5 Conclusions & future work

This paper presented a method for dealing with the yes/no QA task. In contrast to previous approaches, this method takes advantage of a pre-trained extractive QA model to guide the learning of a model to answer yes/no questions. The results are better compared to those of conventional yes/no QA models. It is also important to note that not only the accuracy has been improved by the proposed method, but also the model extracts useful parts of texts, as presented in Section 4.3. Consequently, the benefits of this method are two-fold. On one hand, the model’s performance is better since it gets the advantage of multi-task learning. On the other hand, the extracted span text gives a hint to the reader to understand the output of the model. Finally, the most beneficial advantage of our method is the fact that no expert is needed. Consequently, this method can be easily scaled to larger yes/no QA datasets.

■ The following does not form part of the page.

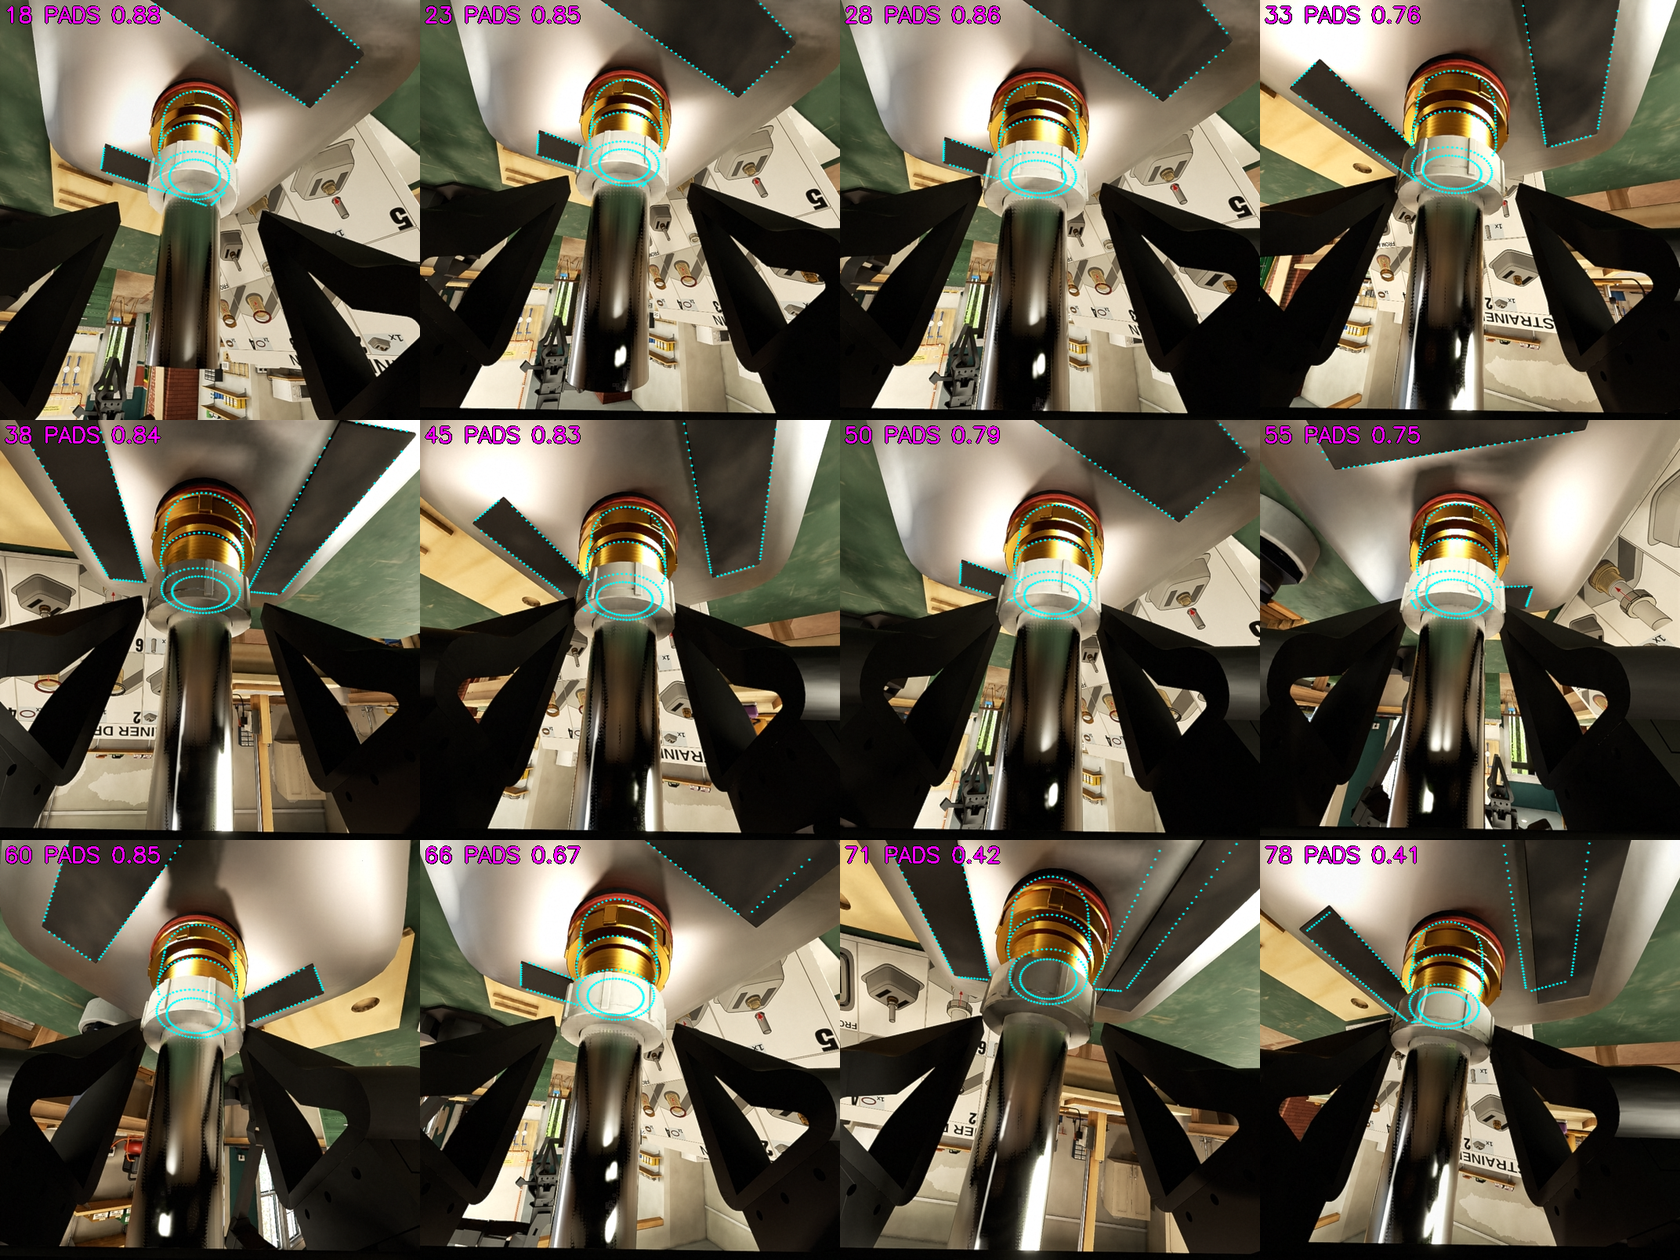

In this study, we have assumed that the evidence is a consecutive part of text contained in the reference text. This, however, is not always the case. Evidences can be scattered throughout the reference text or even found in multiple reference texts. An interesting future direction of this work would be to address such a multiple evidence scenario. Another extension of this work is dealing with situations where the evidence text is generated automatically, for example by a generative QA model, but is not a part of a reference text. It would be interesting to investigate whether we could use a multi-task model that simultaneously predicts the evidence text and answers the yes/no question in this case. Finally, it would be interesting to investigate whether we could obtain weak supervision for other types of tasks, besides extractive QA, and whether this could further boost the accuracy in yes/no QA.